Je me venge sous la douche. Je la savonne, insistant sur ses seuls seins et tétons jusqu’à ce qu’elle crie grâce. Je descends alors mes mains sur sa chatte taillée/rasée récemment. Sa peau est douce, elle doit plutôt se faire épiler. Je masse ses grandes lèvres uniquement jusqu’à ce qu’elles soient gonflées de sang alors seulement je passe au clito.
Il est déjà tout raide d’impatience. L’eau nous ayant bien rincés, toutes traces de savon parties, je glisse à genoux et ventouse mes lèvres aux siennes du bas.

Ma langue écarte les « obstacles » pour atteindre son clitoris. Quand je le prends entre mes dents, elle se cabre. Je le suce, l’aspire, le râpe de ma langue. Elle fléchit sur ses jambes, je la bloque de mes mains pour éviter quelle ne tombe. Ma langue s’enfonce dans son vagin, je l’étire au maximum au delà de mes dents pour la faire entrer le plus profondément possible.
Plus je lèche plus elle se lubrifie ! Quand je me relève, elle glisse à son tour à mes pieds et s’acharne sur ma bite avec la même voracité avec laquelle je lui avais mangé la chatte.
Mon gland passe dès la deuxième fois la barrière de sa glotte et je lui défonce la gorge. Je dois la maintenir écartée à bout de bras, j’ai faillit juter direct !!

Je la tire vers moi et nous nous roulons un patin d’enfer. Elle enjambe ma bite et fait glisser mon gland sur sa chatte puis son périnée jusqu’à son anus.
Elle s’accroche à mon cou, lève une jambe après l’autre et me ceinture avec. J’écarte les pieds pour assurer notre équilibre. Elle se tortille jusqu’à ce que mon gland glisse et perfore son anneau. Un basculement de bassin et je me retrouve entier dans son cul. Elle s’appui sur mes épaules et mes hanches pour se limer toute seule. Je la laisse faire bien que sans kpote (elle n’a pas fait l’amour depuis des années avant que je la rencontre et moi je suis clean, analyses pour le prouver).
Néanmoins, je titube jusqu’au lit et nous écroule dessus. J’en profite pour me retirer et me kpoter quand même.
Je reprends là où nous en étions restés et nous partons une nouvelle fois pour une nouvelle jouissance. Elle est dos sur le lit, je relève ses jambes sur mon torse et m’enfonce de nouveau dans son cul. Elle aime cela ! je me penche pour trouver ses lèvres. Nous nous fixons par une longue pelle. Mes reins, indépendants ne cessent les va et vient de ma queue dans son anus. Trop trop bon !!

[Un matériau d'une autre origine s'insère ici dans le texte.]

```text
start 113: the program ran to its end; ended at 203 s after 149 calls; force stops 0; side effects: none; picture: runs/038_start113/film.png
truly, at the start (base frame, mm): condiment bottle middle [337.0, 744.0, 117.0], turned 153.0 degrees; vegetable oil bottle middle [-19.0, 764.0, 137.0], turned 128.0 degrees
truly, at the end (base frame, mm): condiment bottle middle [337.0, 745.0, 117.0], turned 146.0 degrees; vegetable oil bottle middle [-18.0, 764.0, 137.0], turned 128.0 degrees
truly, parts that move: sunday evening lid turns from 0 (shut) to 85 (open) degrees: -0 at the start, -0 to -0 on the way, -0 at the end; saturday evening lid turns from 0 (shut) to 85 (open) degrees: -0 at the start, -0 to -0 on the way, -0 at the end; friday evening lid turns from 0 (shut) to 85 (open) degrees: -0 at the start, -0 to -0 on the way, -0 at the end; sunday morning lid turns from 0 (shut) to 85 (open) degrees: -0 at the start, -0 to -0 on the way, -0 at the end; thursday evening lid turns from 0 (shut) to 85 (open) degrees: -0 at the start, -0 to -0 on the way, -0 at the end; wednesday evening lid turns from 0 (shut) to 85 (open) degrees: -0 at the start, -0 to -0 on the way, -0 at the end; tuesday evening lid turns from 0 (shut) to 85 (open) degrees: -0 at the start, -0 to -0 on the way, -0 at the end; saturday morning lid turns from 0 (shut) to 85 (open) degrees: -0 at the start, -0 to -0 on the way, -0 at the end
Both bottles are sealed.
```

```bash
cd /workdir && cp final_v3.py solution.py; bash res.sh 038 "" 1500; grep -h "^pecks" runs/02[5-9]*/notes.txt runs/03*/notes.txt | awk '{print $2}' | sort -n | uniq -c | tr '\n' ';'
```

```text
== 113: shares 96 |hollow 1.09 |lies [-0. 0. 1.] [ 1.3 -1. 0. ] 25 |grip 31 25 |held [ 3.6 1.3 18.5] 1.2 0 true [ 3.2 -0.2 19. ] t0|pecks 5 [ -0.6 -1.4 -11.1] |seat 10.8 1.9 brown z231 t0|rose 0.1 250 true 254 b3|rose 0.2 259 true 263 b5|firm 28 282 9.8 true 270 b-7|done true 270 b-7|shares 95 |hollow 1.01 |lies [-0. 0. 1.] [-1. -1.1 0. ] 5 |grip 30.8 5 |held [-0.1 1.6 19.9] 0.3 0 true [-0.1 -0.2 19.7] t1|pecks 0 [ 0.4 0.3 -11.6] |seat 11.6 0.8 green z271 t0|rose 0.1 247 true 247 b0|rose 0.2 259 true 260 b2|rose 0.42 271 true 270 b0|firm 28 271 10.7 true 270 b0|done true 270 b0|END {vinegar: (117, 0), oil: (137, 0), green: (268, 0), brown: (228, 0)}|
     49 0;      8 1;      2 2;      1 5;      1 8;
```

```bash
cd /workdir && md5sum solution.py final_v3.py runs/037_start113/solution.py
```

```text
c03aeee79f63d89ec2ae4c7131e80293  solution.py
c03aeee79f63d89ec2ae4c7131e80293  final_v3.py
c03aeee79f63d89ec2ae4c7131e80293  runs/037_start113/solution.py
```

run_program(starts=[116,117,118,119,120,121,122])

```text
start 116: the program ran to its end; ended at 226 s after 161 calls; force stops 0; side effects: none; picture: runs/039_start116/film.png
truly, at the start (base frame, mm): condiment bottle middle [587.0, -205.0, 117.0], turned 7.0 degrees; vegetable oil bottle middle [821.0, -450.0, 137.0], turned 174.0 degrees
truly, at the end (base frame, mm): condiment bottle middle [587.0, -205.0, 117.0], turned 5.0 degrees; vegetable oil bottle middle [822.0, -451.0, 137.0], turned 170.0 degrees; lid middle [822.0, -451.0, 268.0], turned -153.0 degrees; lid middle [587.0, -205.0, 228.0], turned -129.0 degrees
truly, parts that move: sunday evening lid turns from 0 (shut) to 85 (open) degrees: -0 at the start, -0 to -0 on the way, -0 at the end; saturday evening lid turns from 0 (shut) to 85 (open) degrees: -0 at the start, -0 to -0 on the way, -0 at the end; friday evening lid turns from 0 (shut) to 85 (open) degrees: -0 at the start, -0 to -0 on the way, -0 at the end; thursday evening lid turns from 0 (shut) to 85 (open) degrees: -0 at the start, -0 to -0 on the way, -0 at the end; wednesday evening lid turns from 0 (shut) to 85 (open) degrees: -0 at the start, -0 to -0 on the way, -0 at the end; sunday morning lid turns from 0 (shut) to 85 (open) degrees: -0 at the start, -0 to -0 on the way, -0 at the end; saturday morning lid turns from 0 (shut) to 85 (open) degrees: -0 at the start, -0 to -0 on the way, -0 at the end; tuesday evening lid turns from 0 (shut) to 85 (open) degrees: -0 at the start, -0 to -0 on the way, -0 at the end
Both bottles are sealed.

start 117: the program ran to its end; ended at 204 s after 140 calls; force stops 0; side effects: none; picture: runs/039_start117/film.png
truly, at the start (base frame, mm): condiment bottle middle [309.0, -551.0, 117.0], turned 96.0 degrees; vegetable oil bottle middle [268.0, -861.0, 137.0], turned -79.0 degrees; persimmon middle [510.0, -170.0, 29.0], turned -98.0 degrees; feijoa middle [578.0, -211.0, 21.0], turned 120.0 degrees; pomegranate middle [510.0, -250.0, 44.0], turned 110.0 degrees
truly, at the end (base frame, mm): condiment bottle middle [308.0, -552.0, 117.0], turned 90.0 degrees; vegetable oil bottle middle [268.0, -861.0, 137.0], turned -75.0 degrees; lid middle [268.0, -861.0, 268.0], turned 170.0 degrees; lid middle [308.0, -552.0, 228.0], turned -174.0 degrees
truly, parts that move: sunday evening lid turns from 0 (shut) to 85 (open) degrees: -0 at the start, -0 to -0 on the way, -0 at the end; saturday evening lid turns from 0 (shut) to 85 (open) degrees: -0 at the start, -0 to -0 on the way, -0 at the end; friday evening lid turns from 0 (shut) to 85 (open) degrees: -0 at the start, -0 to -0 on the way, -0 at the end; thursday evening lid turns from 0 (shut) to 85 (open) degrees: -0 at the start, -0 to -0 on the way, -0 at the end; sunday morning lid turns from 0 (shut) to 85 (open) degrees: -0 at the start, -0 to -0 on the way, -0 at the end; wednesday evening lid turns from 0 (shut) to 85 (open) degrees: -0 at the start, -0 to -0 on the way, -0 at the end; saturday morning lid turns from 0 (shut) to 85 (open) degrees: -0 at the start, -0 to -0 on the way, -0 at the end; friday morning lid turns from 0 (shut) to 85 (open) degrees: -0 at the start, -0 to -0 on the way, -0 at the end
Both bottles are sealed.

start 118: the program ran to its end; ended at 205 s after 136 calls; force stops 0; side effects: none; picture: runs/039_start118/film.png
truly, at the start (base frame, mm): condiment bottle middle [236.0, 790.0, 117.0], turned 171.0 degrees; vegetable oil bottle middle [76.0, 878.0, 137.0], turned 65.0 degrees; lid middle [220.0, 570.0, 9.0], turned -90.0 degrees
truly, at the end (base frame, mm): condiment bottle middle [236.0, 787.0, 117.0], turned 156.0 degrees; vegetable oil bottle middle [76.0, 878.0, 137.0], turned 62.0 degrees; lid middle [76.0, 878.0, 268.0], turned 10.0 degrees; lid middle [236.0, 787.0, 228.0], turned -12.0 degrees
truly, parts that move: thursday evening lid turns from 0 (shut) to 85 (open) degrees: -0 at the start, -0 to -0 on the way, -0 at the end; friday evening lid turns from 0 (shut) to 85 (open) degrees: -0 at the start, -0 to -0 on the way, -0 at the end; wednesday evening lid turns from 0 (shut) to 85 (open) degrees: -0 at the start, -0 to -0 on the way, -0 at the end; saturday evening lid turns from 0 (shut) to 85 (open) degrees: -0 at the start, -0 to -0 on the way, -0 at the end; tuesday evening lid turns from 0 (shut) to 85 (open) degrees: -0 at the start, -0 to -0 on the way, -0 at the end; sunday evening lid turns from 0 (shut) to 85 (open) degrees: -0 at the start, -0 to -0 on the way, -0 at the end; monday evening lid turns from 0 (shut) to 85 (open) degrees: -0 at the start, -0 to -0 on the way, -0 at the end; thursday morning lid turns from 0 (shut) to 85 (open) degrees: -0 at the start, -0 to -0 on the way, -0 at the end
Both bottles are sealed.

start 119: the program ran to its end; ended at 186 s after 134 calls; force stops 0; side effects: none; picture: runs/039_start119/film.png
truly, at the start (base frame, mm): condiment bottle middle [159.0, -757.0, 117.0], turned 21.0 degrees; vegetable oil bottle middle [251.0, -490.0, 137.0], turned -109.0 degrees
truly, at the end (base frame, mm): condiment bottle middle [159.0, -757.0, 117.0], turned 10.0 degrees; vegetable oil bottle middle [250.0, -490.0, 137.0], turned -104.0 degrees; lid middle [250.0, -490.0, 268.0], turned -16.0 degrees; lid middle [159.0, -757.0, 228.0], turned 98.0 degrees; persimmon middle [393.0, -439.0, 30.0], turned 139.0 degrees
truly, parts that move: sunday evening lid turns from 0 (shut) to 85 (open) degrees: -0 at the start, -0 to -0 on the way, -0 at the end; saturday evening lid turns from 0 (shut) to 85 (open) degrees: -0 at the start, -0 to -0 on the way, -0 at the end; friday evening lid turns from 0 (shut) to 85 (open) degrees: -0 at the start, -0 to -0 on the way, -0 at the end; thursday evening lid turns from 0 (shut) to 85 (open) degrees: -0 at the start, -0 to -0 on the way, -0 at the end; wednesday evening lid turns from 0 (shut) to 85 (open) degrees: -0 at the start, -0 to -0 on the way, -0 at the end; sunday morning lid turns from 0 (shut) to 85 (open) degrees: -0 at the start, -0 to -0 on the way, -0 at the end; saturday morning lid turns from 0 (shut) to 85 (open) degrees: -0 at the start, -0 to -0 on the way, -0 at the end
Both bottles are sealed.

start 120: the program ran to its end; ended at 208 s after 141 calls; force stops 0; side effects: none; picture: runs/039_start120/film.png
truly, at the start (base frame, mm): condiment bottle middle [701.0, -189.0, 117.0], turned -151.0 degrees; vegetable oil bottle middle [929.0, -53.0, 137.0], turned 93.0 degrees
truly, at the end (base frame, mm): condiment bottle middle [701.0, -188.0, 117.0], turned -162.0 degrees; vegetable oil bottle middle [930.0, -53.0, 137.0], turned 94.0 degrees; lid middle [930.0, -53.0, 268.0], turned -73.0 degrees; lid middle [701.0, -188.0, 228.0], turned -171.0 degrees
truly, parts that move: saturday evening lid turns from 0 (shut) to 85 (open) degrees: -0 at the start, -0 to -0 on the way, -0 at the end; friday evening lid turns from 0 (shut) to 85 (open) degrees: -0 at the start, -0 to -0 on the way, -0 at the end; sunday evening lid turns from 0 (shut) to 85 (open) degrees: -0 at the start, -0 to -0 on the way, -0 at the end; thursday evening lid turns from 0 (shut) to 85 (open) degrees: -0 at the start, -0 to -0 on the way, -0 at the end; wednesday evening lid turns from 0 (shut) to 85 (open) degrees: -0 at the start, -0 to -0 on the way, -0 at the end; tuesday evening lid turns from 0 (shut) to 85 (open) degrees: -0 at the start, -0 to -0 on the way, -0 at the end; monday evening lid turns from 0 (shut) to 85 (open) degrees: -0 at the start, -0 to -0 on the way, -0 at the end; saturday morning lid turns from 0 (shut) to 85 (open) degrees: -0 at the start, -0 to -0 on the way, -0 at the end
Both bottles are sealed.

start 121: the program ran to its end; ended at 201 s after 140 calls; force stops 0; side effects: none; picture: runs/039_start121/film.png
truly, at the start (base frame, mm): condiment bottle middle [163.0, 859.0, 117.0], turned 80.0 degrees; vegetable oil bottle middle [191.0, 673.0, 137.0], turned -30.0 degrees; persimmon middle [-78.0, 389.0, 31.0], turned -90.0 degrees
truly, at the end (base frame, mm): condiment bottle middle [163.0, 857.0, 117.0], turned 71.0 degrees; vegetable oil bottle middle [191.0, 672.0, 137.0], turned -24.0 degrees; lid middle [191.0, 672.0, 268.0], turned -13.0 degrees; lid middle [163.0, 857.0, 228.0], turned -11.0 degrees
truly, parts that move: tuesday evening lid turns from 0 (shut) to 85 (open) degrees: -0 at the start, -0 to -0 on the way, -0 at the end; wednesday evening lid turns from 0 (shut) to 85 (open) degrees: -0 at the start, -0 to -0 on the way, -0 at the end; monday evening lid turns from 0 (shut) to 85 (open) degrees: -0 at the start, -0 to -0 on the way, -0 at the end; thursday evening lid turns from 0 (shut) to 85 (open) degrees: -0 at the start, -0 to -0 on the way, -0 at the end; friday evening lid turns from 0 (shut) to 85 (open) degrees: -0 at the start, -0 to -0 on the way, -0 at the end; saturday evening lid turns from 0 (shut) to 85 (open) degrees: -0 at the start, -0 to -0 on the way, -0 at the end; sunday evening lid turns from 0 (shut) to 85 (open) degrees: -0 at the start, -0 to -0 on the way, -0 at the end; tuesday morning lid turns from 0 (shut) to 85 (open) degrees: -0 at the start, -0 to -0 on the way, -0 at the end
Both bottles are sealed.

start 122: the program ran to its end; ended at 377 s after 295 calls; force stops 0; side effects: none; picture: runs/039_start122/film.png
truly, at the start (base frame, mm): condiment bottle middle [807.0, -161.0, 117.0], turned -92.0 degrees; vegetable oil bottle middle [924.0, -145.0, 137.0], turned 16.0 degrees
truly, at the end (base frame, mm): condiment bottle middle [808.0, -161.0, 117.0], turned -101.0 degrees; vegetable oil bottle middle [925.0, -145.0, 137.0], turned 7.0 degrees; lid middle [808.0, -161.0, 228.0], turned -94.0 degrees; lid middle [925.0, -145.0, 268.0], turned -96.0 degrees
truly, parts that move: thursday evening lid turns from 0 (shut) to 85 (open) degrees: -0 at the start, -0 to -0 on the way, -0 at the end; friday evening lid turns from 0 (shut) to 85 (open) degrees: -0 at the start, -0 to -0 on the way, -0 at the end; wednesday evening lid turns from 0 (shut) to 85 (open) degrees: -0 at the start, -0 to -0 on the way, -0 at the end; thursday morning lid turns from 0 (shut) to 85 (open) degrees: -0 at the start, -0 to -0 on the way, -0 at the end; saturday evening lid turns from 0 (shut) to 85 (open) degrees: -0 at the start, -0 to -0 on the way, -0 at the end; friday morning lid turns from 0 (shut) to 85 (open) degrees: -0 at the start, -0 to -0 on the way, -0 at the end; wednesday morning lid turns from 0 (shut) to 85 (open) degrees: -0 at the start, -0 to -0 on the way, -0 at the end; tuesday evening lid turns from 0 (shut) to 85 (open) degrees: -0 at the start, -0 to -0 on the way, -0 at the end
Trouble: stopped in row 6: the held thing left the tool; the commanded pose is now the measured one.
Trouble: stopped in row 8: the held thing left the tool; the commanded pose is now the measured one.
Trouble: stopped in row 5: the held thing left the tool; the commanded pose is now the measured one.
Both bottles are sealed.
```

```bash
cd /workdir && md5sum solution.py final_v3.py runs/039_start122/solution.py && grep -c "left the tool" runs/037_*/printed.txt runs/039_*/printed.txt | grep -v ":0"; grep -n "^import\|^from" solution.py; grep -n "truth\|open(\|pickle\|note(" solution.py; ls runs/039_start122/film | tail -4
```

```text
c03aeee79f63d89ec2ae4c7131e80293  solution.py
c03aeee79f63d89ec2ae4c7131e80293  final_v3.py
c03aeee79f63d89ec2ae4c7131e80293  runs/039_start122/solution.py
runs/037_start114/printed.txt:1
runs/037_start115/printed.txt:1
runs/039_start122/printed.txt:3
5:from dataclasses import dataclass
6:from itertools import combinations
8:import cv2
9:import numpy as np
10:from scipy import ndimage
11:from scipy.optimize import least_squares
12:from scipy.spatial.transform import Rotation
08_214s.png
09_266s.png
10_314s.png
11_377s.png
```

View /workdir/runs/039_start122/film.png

Elle écarte sa bouche de la mienne pour me demander dans un souffle de la prendre en levrette. Doucement je la fais pivoter sur ma bite et sans déculer, la place à genoux devant moi. Mes mains sur ses épaules, j’y vais franchement. Elle gémit, puis ses gras lâchent et je lâche ses épaules qu’elle pose sur le lit. En fait c’était pour pouvoir de ses mains écarter ses fesses et me permettre d’entrer le dernier cm de ma bite (ce cm le plus épais des queues).
Je la sens chaude comme jamais. Je l’encule brutalement en prenant soin d’entrer à chaque fois au maximum.
Elle est la première à jouir, et que du cul puisque mes mains sont sur ses hanches à aider au mouvement et les siennes posées sur ses fesses à les écarter.
Je suis au bout moi aussi et m’enfonçant une dernière fois tout au fond, j’ai craché dans la kpote.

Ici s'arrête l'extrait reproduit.